I've also heard what you describe as New Age warfare as assymetrical warfare. It is however not new to Hizbollah either. The IRA were engaged in similar tactics not too long ago (how quickly we forget). The British dealt with the IRA but it took time and nuance. But the "troubles" didn't really end until americans stopped supporting them.

Egypt had a problem with radical islam (can't remember the dates but I believe it was the 80s). It ended when popular opinion turned against the terrorists and eventually the terrorist groups started turning on each other. This is the kind of resolution we need but I suspect its not attainable with tanks and airstrikes.

You can take an even more cynical view and ponder wether Israel's ruling elite want peace with their neighbors. If not playing Hizbollah's vicious little game may just very well be in their interests too.

6:55 PM  
Joel said...

Hi Jose

The IRA were a little different in that they did not manoeuver the Brits into positions where they had little military option but to use airstrikes on civilian areas. The IRA also did not seek the destruction of England, preferably accompanied by the genocide of fifty million English.

I'm reluctant to have any opinion on 'the troubles', because there's so many Irish out there who know far more about it than I do, but it seems to me that was a nasty little conflict that for all its brutality, was still played by a set of rules, however arcane. The IRA could be bargained with, to a degree, and understood what thinking people might call 'logic', however extreme or perverted. Hizbollah just don't have that.

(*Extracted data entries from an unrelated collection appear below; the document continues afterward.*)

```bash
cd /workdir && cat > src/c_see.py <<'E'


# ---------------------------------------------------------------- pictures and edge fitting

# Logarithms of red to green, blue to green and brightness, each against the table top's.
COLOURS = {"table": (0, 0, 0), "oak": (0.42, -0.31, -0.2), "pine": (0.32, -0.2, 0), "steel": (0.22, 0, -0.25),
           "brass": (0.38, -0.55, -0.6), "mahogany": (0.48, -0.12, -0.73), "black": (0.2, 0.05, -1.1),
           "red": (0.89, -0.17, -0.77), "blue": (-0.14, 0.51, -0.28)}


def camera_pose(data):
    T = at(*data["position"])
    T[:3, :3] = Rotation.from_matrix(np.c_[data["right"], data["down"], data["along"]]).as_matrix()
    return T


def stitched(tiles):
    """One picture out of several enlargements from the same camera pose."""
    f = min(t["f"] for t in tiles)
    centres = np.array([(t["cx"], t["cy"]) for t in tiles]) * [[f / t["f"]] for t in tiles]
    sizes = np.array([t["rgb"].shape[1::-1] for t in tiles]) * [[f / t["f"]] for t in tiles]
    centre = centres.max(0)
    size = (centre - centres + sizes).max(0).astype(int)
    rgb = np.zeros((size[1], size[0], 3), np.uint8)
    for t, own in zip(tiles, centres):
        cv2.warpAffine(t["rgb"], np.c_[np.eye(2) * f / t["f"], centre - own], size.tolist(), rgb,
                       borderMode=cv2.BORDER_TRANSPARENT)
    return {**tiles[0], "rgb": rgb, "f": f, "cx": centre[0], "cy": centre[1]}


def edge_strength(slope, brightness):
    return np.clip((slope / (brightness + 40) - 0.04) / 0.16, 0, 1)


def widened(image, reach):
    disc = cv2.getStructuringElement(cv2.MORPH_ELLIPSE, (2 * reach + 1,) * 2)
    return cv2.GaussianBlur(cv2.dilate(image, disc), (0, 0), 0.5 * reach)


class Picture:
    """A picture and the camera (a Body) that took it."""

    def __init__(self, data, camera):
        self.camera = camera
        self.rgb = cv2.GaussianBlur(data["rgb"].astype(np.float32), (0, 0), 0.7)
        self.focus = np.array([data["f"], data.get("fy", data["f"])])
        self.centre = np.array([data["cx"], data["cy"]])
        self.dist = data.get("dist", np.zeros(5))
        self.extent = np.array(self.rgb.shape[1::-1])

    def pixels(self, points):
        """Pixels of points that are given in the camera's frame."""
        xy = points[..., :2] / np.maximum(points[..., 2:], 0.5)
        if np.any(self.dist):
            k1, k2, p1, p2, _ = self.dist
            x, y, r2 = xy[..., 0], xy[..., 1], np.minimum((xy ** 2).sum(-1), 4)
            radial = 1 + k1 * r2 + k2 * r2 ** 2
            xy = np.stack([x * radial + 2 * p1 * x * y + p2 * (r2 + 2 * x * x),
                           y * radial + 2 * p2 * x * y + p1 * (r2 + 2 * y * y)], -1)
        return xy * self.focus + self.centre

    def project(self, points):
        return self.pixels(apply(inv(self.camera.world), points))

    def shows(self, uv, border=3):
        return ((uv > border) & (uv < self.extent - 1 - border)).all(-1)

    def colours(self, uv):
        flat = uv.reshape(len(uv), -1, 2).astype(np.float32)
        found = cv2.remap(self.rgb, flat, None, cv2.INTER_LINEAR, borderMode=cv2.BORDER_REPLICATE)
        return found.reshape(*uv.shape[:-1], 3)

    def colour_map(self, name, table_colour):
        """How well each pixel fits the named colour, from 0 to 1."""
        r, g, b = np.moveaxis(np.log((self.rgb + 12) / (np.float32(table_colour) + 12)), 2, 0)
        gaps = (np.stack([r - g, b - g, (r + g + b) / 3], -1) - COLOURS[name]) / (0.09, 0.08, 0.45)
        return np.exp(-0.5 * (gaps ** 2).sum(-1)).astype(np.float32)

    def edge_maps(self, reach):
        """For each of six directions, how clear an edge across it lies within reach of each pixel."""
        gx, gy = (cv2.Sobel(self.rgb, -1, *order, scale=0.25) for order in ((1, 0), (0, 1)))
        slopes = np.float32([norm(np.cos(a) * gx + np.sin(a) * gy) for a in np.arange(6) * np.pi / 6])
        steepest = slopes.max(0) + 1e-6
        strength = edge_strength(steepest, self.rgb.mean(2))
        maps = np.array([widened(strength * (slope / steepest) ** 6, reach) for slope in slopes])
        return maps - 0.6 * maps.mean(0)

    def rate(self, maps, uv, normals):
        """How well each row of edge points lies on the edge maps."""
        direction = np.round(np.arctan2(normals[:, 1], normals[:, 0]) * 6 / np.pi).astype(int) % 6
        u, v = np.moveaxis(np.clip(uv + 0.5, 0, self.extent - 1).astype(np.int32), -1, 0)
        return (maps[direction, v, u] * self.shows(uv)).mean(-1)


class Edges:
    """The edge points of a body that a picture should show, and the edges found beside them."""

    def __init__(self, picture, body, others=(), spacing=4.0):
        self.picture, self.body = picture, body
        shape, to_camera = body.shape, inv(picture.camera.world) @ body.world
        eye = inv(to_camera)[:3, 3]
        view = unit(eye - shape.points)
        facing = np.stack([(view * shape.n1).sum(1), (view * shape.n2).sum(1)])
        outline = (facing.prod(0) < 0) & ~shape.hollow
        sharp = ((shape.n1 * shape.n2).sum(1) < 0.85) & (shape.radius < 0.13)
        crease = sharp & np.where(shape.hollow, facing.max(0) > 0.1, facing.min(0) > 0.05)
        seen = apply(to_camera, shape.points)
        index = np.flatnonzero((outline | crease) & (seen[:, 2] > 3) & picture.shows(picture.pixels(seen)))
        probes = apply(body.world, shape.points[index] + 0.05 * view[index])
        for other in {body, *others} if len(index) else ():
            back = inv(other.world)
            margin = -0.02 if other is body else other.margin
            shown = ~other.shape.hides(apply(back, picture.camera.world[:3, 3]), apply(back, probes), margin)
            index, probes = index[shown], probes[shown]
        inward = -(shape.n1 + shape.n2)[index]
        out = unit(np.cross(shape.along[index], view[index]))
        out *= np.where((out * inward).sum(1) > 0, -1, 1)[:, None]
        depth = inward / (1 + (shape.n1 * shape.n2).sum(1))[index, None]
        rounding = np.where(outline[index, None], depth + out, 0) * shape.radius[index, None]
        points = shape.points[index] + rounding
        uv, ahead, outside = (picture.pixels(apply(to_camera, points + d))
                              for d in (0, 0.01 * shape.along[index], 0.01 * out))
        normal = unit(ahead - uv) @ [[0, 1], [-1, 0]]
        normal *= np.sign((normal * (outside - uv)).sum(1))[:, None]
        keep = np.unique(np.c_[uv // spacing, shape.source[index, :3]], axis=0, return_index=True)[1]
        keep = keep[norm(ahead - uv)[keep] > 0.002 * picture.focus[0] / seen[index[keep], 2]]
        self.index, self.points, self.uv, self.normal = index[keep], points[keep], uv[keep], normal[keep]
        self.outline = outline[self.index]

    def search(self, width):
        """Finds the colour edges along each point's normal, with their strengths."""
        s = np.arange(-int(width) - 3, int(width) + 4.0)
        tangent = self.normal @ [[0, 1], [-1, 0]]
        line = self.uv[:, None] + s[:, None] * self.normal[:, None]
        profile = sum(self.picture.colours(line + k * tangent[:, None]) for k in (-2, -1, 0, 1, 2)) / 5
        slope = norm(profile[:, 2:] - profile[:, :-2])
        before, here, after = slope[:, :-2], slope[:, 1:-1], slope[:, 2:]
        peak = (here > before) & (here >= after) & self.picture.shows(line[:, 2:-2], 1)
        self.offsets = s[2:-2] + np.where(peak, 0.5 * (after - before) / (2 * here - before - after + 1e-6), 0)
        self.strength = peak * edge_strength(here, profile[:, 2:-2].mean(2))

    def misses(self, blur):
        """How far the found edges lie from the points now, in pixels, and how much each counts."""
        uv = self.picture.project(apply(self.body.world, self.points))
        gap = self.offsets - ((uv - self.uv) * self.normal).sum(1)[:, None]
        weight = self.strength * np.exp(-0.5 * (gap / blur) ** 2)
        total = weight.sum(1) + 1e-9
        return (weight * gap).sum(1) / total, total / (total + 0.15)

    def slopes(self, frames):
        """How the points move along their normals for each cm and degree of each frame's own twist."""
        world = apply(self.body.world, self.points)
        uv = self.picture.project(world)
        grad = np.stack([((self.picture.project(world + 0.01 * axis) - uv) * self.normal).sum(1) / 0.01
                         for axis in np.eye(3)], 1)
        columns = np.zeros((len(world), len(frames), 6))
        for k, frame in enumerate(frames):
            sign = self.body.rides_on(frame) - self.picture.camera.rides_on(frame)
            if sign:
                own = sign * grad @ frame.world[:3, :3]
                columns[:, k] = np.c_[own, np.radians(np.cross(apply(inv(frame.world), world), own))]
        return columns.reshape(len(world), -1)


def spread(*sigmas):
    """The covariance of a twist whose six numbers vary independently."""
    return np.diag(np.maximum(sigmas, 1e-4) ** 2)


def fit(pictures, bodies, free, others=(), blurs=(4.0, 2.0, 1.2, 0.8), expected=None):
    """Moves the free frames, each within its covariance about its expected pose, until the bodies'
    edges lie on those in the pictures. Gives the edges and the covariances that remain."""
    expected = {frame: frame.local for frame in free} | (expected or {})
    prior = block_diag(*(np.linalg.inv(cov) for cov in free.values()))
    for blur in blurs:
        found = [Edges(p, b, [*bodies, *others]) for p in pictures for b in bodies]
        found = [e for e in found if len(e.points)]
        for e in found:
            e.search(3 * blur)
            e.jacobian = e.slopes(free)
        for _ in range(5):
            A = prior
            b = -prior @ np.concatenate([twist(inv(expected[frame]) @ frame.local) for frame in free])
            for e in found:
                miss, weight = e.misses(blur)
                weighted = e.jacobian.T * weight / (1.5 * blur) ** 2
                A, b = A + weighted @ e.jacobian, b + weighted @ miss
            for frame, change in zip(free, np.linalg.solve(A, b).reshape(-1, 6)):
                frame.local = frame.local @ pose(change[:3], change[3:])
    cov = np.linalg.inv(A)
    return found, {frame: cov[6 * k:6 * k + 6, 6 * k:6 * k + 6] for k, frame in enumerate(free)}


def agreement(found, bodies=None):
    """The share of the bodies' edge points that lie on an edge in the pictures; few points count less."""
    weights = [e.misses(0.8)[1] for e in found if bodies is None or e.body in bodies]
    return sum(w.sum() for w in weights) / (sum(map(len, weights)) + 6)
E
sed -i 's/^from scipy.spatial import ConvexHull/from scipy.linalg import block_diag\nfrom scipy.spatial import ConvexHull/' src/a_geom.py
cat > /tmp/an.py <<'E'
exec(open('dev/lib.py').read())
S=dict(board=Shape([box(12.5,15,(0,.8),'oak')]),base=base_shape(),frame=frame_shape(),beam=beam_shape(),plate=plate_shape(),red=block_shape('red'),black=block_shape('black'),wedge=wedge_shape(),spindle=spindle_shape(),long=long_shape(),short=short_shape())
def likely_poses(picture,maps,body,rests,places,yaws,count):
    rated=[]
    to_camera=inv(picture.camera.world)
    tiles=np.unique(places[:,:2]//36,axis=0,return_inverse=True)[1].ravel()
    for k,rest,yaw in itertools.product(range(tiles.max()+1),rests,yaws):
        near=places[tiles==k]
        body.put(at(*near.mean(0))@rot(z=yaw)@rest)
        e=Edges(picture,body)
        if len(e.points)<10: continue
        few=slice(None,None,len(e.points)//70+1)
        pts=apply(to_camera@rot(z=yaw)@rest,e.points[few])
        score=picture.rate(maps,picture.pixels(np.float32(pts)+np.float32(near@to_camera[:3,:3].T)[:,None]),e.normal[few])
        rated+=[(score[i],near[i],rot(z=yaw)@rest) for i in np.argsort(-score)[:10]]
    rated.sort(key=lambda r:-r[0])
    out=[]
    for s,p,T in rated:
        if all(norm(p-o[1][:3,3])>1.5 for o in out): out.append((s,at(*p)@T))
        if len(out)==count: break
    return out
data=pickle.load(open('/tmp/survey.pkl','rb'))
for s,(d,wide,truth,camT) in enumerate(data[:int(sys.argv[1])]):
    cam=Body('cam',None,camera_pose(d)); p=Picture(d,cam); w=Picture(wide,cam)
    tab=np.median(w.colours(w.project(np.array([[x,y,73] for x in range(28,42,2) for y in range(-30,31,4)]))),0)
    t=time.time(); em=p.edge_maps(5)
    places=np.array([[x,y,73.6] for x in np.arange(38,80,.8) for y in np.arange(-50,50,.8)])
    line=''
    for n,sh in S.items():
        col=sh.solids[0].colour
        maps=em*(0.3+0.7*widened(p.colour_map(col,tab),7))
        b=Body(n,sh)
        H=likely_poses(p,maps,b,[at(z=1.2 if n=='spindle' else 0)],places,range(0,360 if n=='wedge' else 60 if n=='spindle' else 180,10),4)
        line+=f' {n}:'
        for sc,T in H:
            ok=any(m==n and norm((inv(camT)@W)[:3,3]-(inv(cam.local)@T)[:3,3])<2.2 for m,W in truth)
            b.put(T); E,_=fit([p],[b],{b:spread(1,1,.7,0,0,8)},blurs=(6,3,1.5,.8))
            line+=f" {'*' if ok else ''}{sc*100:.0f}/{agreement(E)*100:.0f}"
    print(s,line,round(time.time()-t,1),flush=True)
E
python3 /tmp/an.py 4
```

What I find alarming about it is how the most extreme ideologies or religious beliefs become empowered by new technologies in the new age. Two hundred years ago, extreme militants like that could be wiped out pretty easily, or marginalised. Now, they have access to border-crossing weapons, media apparatus, and can employ self-sacrifice (of their own civilians) to win global sympathy despite being themselves the cause of the conflict. Politically, this places democratic nations in a double-bind, where they can either retaliate, and be condemned, or do nothing, and invite further attack. Damned if they do, and if they don't.

I think Israel certainly wants peace with its neighbours, it's just that its neighbours hold to ideologies that hold Israel's destruction as their central pillar, and are funded by religious nuts who are developing nuclear weapons. As world technology marches on, pretty soon every nut in every tinpot dictatorship or fanatical organisation will be able to have his very own nuclear arsenal and the means to deliver it. WMD will become ubitquitous, just as DVDs have in every western home. We need a new world order of some kind by then, the kind that does more than just talk and pass resolutions, or this century will see significant portions of humanity erased by terrible weapons. And as much as I sympathise with those who want peace, I don't think most of them realise what'll happen if that political order isn't enforced, one way or another.